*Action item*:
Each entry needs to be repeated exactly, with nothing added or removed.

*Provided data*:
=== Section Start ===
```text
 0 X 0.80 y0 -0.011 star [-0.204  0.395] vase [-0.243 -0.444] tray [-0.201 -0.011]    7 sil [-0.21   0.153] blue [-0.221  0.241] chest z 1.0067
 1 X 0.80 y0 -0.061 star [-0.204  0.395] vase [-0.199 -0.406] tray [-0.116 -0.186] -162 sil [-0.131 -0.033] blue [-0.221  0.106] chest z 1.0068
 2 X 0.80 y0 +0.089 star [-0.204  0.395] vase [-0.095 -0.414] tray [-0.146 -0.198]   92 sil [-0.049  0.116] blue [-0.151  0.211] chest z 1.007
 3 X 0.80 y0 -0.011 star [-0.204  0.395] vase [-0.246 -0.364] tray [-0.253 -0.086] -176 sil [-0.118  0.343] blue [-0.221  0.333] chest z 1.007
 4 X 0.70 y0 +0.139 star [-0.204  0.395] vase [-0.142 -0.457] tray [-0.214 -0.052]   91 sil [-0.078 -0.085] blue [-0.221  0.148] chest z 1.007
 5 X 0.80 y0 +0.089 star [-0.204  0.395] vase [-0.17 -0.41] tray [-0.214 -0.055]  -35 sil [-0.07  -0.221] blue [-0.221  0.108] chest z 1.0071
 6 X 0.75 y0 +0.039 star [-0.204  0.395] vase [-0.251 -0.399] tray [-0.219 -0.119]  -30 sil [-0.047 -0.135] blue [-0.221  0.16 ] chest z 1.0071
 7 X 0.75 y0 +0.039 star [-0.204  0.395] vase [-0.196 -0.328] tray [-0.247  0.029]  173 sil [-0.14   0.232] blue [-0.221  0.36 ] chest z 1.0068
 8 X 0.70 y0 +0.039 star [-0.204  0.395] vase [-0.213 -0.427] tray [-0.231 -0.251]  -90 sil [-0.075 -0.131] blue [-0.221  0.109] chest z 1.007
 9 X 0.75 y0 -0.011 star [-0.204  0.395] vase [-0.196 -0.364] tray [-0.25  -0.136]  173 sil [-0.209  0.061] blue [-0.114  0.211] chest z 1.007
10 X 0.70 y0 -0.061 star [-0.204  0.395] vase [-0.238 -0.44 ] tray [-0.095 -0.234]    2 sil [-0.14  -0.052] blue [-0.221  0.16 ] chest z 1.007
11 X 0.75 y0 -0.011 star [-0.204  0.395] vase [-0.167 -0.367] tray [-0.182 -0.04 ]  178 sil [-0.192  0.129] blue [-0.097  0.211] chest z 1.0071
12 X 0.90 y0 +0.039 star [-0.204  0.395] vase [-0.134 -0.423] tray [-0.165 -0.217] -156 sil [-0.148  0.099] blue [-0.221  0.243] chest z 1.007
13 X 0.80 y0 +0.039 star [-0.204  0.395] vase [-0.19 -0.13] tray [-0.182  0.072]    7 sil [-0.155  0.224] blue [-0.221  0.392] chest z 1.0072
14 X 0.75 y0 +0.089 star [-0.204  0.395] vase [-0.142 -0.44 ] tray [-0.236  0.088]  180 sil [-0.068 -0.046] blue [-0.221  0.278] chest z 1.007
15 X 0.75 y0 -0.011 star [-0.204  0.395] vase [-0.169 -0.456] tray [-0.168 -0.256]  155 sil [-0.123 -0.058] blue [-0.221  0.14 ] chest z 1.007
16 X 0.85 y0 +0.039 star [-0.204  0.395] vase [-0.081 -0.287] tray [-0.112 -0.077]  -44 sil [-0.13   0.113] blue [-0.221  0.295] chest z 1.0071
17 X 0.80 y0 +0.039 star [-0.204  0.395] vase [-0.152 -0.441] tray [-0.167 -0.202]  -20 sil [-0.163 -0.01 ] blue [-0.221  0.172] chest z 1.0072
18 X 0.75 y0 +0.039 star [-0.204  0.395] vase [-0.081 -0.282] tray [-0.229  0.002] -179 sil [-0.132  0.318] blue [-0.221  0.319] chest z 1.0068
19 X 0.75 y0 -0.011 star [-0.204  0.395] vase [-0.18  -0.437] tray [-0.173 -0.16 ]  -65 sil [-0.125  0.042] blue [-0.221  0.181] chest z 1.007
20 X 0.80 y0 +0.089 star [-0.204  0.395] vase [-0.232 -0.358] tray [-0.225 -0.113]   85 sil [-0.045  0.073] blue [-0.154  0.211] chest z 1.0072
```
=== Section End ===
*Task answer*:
```text
 0 X 0.80 y0 -0.011 star [-0.204  0.395] vase [-0.243 -0.444] tray [-0.201 -0.011]    7 sil [-0.21   0.153] blue [-0.221  0.241] chest z 1.0067
 1 X 0.80 y0 -0.061 star [-0.204  0.395] vase [-0.199 -0.406] tray [-0.116 -0.186] -162 sil [-0.131 -0.033] blue [-0.221  0.106] chest z 1.0068
 2 X 0.80 y0 +0.089 star [-0.204  0.395] vase [-0.095 -0.414] tray [-0.146 -0.198]   92 sil [-0.049  0.116] blue [-0.151  0.211] chest z 1.007
 3 X 0.80 y0 -0.011 star [-0.204  0.395] vase [-0.246 -0.364] tray [-0.253 -0.086] -176 sil [-0.118  0.343] blue [-0.221  0.333] chest z 1.007
 4 X 0.70 y0 +0.139 star [-0.204  0.395] vase [-0.142 -0.457] tray [-0.214 -0.052]   91 sil [-0.078 -0.085] blue [-0.221  0.148] chest z 1.007
 5 X 0.80 y0 +0.089 star [-0.204  0.395] vase [-0.17 -0.41] tray [-0.214 -0.055]  -35 sil [-0.07  -0.221] blue [-0.221  0.108] chest z 1.0071
 6 X 0.75 y0 +0.039 star [-0.204  0.395] vase [-0.251 -0.399] tray [-0.219 -0.119]  -30 sil [-0.047 -0.135] blue [-0.221  0.16 ] chest z 1.0071
 7 X 0.75 y0 +0.039 star [-0.204  0.395] vase [-0.196 -0.328] tray [-0.247  0.029]  173 sil [-0.14   0.232] blue [-0.221  0.36 ] chest z 1.0068
 8 X 0.70 y0 +0.039 star [-0.204  0.395] vase [-0.213 -0.427] tray [-0.231 -0.251]  -90 sil [-0.075 -0.131] blue [-0.221  0.109] chest z 1.007
 9 X 0.75 y0 -0.011 star [-0.204  0.395] vase [-0.196 -0.364] tray [-0.25  -0.136]  173 sil [-0.209  0.061] blue [-0.114  0.211] chest z 1.007
10 X 0.70 y0 -0.061 star [-0.204  0.395] vase [-0.238 -0.44 ] tray [-0.095 -0.234]    2 sil [-0.14  -0.052] blue [-0.221  0.16 ] chest z 1.007
11 X 0.75 y0 -0.011 star [-0.204  0.395] vase [-0.167 -0.367] tray [-0.182 -0.04 ]  178 sil [-0.192  0.129] blue [-0.097  0.211] chest z 1.0071
12 X 0.90 y0 +0.039 star [-0.204  0.395] vase [-0.134 -0.423] tray [-0.165 -0.217] -156 sil [-0.148  0.099] blue [-0.221  0.243] chest z 1.007
13 X 0.80 y0 +0.039 star [-0.204  0.395] vase [-0.19 -0.13] tray [-0.182  0.072]    7 sil [-0.155  0.224] blue [-0.221  0.392] chest z 1.0072
14 X 0.75 y0 +0.089 star [-0.204  0.395] vase [-0.142 -0.44 ] tray [-0.236  0.088]  180 sil [-0.068 -0.046] blue [-0.221  0.278] chest z 1.007
15 X 0.75 y0 -0.011 star [-0.204  0.395] vase [-0.169 -0.456] tray [-0.168 -0.256]  155 sil [-0.123 -0.058] blue [-0.221  0.14 ] chest z 1.007
16 X 0.85 y0 +0.039 star [-0.204  0.395] vase [-0.081 -0.287] tray [-0.112 -0.077]  -44 sil [-0.13   0.113] blue [-0.221  0.295] chest z 1.0071
17 X 0.80 y0 +0.039 star [-0.204  0.395] vase [-0.152 -0.441] tray [-0.167 -0.202]  -20 sil [-0.163 -0.01 ] blue [-0.221  0.172] chest z 1.0072
18 X 0.75 y0 +0.039 star [-0.204  0.395] vase [-0.081 -0.282] tray [-0.229  0.002] -179 sil [-0.132  0.318] blue [-0.221  0.319] chest z 1.0068
19 X 0.75 y0 -0.011 star [-0.204  0.395] vase [-0.18  -0.437] tray [-0.173 -0.16 ]  -65 sil [-0.125  0.042] blue [-0.221  0.181] chest z 1.007
20 X 0.80 y0 +0.089 star [-0.204  0.395] vase [-0.232 -0.358] tray [-0.225 -0.113]   85 sil [-0.045  0.073] blue [-0.154  0.211] chest z 1.0072
```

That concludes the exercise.